Si prevede di realizzare nel plesso una nuova biblioteca comunale moderna, sale studio, un nuovo auditorium, spazi per consultori pubblici rivolti a famiglie, donne e minori in condizioni di disagio, nuove sedi per le associazioni della città e per la protezione civile, spazi attrezzati per corsi di formazione professionali, l’Università della terza età, un ostello della gioventù e molto altro, tutto concentrato in un unico edificio polifunzionale.
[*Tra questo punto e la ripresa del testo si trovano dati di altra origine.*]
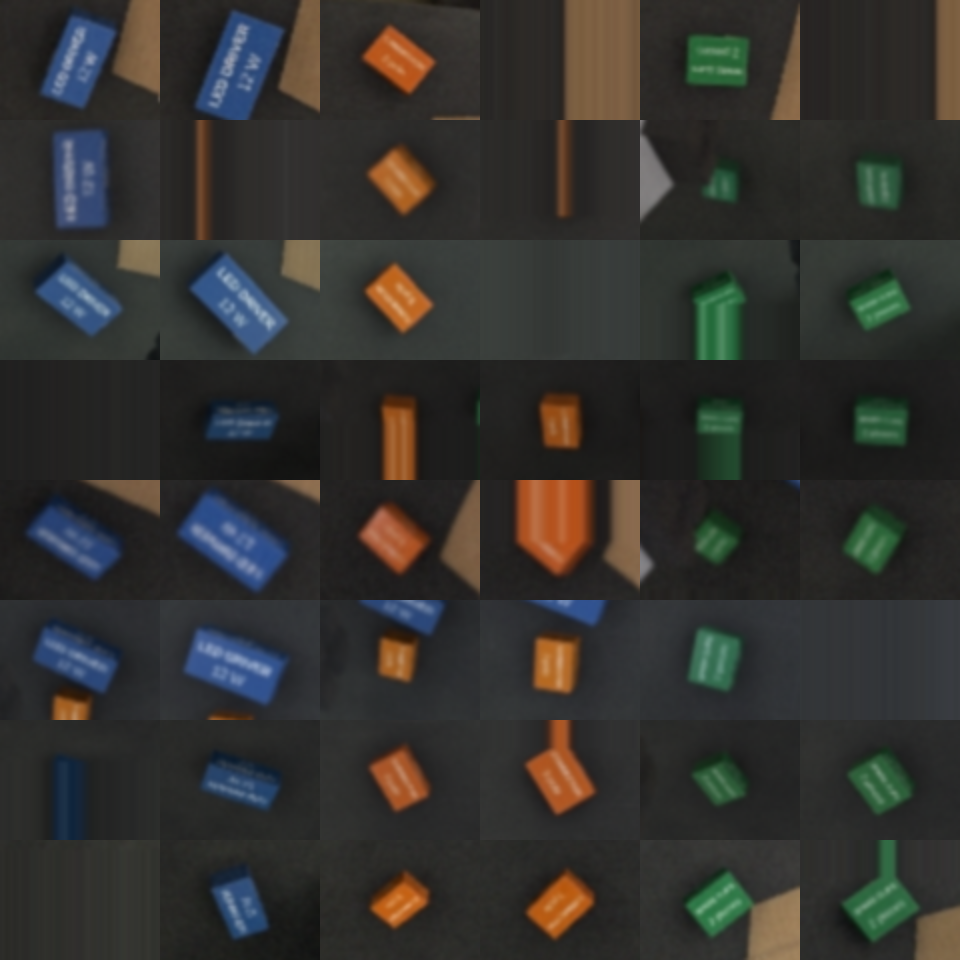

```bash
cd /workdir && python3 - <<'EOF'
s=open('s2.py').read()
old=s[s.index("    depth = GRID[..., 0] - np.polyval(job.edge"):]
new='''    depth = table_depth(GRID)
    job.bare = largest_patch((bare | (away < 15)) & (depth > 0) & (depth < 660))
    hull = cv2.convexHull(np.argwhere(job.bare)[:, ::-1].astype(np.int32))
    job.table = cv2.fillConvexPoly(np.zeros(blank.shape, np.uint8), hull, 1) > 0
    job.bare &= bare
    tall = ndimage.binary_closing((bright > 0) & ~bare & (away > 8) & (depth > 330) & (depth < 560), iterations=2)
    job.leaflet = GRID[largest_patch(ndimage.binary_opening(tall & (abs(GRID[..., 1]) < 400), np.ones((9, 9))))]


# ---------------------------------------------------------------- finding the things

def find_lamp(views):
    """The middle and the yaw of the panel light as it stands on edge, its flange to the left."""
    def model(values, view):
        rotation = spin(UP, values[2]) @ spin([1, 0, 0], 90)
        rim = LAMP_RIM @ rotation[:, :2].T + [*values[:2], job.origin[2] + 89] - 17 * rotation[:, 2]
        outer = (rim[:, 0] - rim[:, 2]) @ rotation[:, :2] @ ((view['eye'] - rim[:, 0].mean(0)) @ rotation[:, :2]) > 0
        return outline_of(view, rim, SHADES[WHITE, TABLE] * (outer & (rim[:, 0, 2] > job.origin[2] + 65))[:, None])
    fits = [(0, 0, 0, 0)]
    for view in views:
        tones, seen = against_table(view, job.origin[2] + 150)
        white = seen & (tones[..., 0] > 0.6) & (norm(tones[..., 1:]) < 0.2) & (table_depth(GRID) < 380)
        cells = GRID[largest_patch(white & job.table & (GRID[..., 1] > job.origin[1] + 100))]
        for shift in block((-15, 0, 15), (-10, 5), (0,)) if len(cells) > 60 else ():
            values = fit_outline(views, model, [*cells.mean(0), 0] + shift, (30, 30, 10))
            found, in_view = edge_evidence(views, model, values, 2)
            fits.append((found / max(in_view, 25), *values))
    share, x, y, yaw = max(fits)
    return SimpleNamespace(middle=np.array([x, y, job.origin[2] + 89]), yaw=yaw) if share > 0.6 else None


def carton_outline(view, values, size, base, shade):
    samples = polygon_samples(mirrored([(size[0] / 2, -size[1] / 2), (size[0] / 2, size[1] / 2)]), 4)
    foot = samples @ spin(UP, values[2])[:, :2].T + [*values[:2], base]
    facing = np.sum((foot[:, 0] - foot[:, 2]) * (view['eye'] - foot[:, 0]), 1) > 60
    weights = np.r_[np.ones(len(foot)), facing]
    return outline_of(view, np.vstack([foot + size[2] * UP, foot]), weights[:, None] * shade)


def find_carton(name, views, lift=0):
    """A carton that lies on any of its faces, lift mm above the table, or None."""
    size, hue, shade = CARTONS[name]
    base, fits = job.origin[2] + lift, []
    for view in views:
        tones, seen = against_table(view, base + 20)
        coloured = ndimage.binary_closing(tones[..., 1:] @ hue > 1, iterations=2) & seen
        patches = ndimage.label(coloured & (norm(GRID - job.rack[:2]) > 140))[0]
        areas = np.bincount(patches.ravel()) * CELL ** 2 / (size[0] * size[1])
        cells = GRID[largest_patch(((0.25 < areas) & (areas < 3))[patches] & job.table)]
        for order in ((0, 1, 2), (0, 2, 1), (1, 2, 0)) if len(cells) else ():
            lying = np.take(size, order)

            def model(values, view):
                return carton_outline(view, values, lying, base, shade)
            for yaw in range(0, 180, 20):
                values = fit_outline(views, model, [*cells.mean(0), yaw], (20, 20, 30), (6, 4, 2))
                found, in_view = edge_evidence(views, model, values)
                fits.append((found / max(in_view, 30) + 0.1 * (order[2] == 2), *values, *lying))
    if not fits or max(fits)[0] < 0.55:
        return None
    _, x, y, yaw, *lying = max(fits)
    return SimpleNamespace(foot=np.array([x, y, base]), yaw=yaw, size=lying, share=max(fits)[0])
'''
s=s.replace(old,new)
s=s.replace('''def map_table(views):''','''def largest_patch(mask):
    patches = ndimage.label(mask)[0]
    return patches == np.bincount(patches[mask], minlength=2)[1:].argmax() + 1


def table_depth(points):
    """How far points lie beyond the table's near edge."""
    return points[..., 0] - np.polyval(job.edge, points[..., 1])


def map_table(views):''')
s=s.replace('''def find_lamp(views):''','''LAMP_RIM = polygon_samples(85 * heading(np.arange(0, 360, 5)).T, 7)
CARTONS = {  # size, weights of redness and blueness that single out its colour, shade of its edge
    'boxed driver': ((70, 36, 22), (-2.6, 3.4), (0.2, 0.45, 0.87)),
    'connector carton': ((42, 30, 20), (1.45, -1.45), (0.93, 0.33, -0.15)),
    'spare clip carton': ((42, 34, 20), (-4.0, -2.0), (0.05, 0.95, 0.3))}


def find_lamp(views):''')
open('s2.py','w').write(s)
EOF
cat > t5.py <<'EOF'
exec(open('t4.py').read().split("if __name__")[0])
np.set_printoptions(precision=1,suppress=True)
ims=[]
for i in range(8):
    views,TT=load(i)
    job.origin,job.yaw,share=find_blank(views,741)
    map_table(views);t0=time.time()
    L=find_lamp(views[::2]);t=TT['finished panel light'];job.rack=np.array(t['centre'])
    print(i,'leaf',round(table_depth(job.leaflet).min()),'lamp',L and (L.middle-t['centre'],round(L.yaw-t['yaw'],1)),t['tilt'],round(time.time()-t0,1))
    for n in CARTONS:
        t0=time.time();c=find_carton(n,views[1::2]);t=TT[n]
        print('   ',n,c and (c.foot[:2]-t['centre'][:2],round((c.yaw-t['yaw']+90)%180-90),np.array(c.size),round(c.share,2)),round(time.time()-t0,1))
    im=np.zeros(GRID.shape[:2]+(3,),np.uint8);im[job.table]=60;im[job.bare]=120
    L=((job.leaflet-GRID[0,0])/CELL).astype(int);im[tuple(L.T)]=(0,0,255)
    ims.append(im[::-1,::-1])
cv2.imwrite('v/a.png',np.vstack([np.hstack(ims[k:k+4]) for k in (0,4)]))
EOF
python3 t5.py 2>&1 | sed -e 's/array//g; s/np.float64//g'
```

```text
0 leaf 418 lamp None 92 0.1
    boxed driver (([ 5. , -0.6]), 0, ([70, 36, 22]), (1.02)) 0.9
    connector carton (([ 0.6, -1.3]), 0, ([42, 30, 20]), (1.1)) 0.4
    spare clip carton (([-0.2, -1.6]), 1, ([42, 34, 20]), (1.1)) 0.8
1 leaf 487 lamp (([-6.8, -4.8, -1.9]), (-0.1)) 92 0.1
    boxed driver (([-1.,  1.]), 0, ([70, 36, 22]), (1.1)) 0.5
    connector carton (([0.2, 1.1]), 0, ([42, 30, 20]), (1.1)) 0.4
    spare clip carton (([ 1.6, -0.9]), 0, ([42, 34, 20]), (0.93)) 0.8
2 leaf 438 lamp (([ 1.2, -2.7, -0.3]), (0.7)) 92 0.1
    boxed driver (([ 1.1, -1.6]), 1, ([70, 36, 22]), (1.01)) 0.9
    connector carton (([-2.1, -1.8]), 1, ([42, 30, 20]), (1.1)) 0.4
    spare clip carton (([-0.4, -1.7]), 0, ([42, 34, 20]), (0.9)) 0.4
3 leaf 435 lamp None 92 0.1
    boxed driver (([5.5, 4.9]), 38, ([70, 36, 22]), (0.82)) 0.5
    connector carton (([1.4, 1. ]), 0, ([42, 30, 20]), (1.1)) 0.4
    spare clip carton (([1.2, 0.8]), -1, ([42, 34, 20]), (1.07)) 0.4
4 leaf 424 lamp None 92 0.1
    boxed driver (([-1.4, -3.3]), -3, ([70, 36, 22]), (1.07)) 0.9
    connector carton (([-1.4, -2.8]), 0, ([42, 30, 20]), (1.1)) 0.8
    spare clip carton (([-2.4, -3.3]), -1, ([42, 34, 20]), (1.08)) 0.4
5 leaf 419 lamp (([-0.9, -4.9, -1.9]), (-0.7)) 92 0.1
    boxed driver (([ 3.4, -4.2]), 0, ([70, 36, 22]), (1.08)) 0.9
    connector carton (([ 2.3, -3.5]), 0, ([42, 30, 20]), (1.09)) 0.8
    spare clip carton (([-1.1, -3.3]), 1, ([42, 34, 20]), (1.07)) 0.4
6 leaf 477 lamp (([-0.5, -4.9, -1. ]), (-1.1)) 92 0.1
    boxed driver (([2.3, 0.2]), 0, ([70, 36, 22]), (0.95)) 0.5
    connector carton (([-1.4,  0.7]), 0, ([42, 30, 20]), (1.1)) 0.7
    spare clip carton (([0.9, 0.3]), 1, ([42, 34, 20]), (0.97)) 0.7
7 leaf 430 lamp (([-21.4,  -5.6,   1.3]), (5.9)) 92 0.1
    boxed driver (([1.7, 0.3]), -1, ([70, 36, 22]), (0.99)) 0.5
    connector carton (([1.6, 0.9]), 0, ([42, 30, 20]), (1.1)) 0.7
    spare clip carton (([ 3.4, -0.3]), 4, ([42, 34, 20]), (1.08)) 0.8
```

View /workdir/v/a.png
E appena rilanciata la proposta progettuale della “Casa delle culture e delle arti”, Fasano ha inteso avanzare una ulteriore proposta, quella cioè di dedicare alla figura di don Luciano Solidoro, il canonico  recentemente scomparso, proprio uno dei padiglioni dell’ex Villaggio del Fanciullo una volta riqualificato. “Una delle essenze del nostro progetto elettorale” spiega Fasano, “è quella dell’idea di città-comunità che verte anche sul recupero funzionale dell’immobile ex Salesiani. I nuovi padiglioni culturali potrebbero quindi, una volta recuperati, essere dedicati ad alcuni illustri personaggi cittadini: oltre a don Luciano, ad esempio, penso anche a Uccio Piro o Valfredo De Matteis solo per fare qualche esempio pregnante”.